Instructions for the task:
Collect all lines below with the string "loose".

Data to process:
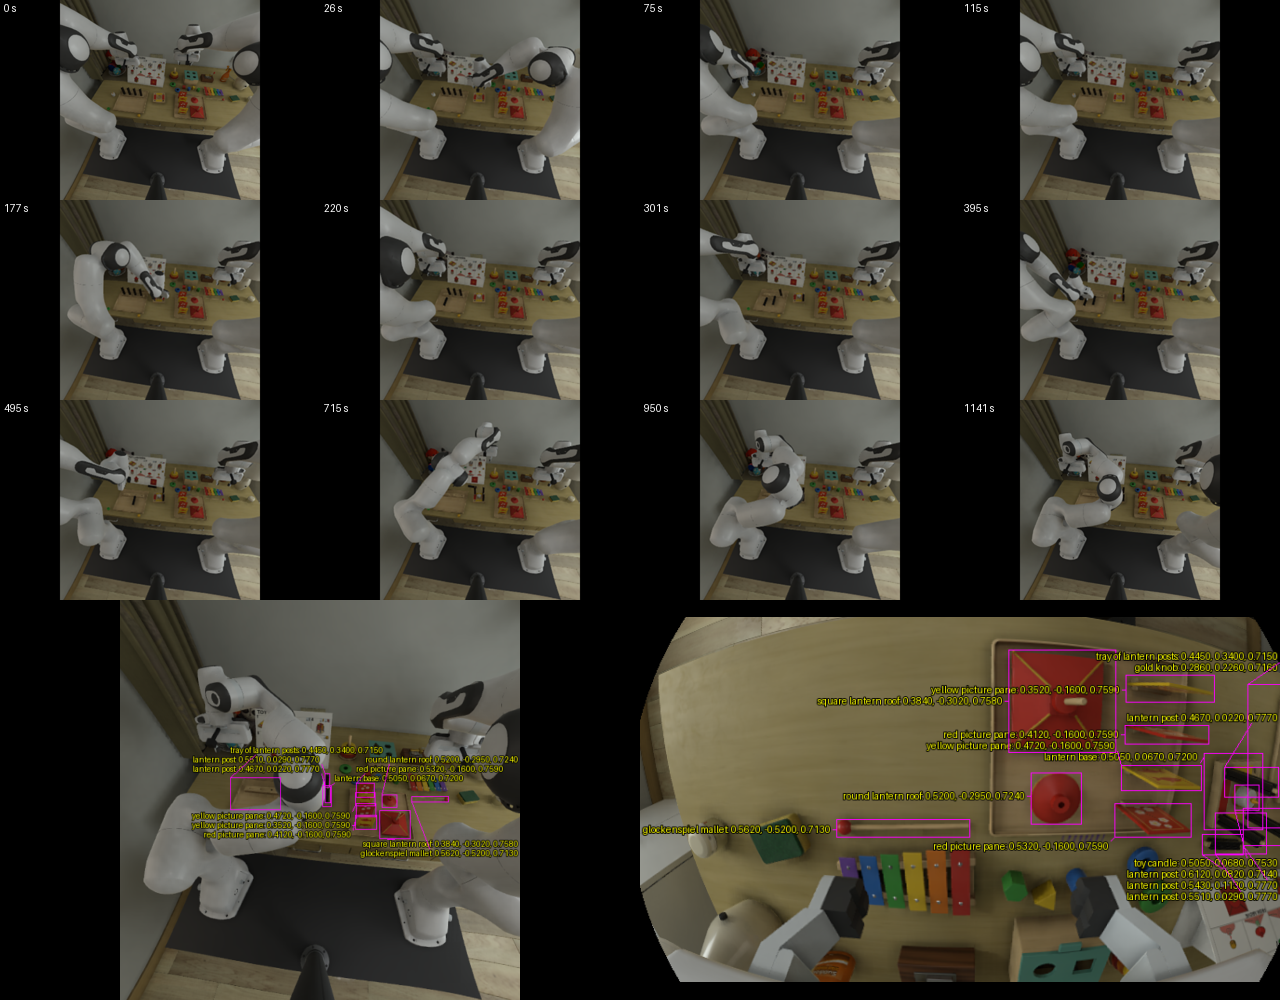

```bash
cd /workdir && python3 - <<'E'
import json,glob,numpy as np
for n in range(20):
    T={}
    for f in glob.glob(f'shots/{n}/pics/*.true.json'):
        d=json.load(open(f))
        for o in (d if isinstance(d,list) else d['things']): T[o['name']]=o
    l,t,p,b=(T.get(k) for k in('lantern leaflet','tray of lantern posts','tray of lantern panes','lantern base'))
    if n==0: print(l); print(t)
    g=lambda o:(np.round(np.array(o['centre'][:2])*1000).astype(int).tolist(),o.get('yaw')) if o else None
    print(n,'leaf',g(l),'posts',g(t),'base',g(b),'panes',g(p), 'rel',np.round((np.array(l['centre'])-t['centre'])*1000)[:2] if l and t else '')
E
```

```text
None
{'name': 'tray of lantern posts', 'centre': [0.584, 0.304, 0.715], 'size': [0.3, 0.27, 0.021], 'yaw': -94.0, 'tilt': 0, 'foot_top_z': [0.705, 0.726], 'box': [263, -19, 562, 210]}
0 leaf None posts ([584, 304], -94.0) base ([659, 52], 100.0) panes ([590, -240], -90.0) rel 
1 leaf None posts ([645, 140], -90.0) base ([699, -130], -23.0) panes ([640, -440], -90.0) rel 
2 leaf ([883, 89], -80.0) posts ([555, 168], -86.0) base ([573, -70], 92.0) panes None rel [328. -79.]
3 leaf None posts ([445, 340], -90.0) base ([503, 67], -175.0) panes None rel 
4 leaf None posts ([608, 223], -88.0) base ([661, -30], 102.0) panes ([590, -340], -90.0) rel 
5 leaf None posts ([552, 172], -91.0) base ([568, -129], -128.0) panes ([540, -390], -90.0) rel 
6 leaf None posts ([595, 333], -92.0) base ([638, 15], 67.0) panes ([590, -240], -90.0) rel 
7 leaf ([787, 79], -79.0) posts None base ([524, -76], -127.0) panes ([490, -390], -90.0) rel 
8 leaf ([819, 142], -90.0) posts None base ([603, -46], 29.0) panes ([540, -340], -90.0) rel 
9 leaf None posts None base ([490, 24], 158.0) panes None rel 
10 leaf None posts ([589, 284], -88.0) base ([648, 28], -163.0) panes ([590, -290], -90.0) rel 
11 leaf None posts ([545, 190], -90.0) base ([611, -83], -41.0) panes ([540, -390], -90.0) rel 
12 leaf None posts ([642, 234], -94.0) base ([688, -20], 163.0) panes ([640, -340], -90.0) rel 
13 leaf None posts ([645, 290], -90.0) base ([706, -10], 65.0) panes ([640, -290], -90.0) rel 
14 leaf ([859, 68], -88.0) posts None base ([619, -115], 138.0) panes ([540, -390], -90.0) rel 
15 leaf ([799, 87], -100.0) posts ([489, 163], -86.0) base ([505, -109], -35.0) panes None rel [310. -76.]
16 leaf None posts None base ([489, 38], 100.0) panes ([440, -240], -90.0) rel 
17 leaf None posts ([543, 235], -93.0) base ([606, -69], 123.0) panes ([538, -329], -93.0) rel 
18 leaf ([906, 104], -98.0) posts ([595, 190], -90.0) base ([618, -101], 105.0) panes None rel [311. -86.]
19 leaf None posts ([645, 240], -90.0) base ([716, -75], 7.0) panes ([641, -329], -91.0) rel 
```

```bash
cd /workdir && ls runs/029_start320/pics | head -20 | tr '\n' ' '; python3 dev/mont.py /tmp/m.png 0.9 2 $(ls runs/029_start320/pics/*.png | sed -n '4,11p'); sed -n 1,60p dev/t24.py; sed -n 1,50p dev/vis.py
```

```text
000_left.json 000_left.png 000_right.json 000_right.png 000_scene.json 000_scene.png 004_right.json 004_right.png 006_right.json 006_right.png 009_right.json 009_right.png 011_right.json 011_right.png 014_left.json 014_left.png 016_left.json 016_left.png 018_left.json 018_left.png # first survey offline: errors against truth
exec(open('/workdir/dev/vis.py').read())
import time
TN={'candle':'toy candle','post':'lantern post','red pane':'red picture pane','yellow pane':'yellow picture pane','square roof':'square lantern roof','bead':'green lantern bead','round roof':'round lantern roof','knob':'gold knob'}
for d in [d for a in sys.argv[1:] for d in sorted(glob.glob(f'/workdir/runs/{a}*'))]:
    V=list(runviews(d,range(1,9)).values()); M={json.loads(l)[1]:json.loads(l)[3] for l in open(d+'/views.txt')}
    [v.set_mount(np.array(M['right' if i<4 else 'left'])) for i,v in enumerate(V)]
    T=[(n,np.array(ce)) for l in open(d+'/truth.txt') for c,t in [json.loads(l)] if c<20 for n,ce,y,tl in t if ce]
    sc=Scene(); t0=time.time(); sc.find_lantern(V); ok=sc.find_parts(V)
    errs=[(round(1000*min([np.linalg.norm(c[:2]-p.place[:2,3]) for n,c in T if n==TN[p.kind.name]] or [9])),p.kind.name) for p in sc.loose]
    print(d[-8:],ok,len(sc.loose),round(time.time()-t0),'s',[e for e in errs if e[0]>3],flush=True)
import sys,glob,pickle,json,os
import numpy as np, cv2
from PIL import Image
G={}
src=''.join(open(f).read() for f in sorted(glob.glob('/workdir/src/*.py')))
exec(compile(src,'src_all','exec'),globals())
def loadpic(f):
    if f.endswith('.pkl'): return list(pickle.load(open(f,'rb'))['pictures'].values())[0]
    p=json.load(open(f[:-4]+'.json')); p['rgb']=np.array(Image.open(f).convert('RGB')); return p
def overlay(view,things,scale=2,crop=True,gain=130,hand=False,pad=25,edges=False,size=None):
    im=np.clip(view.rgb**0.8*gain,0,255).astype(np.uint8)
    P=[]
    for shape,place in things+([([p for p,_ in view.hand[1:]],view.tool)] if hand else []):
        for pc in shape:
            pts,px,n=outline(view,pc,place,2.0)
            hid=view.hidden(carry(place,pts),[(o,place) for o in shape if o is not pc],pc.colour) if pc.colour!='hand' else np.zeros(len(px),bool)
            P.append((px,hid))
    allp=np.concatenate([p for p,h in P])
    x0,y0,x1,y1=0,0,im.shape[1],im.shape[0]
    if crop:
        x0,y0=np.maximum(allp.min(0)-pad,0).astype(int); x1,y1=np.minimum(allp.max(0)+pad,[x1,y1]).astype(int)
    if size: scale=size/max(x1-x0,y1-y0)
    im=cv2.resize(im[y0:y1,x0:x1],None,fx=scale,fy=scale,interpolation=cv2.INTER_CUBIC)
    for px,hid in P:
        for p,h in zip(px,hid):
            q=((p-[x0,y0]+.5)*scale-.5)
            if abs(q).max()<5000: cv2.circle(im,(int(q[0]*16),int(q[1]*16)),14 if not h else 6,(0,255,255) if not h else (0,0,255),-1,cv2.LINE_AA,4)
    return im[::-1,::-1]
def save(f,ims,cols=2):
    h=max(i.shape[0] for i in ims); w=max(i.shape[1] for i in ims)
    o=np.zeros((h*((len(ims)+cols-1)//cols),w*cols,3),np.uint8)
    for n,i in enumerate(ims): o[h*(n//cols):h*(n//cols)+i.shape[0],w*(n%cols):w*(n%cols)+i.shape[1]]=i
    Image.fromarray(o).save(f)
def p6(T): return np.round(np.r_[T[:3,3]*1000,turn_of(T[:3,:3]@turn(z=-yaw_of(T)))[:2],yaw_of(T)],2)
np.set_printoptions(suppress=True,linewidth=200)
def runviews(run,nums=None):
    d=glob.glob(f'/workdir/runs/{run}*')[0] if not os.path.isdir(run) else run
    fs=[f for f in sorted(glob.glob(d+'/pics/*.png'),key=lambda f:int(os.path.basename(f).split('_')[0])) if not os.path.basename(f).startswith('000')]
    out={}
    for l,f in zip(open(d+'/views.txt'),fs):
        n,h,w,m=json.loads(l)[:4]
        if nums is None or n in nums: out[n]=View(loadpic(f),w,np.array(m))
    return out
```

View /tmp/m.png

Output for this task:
    errs=[(round(1000*min([np.linalg.norm(c[:2]-p.place[:2,3]) for n,c in T if n==TN[p.kind.name]] or [9])),p.kind.name) for p in sc.loose]
    print(d[-8:],ok,len(sc.loose),round(time.time()-t0),'s',[e for e in errs if e[0]>3],flush=True)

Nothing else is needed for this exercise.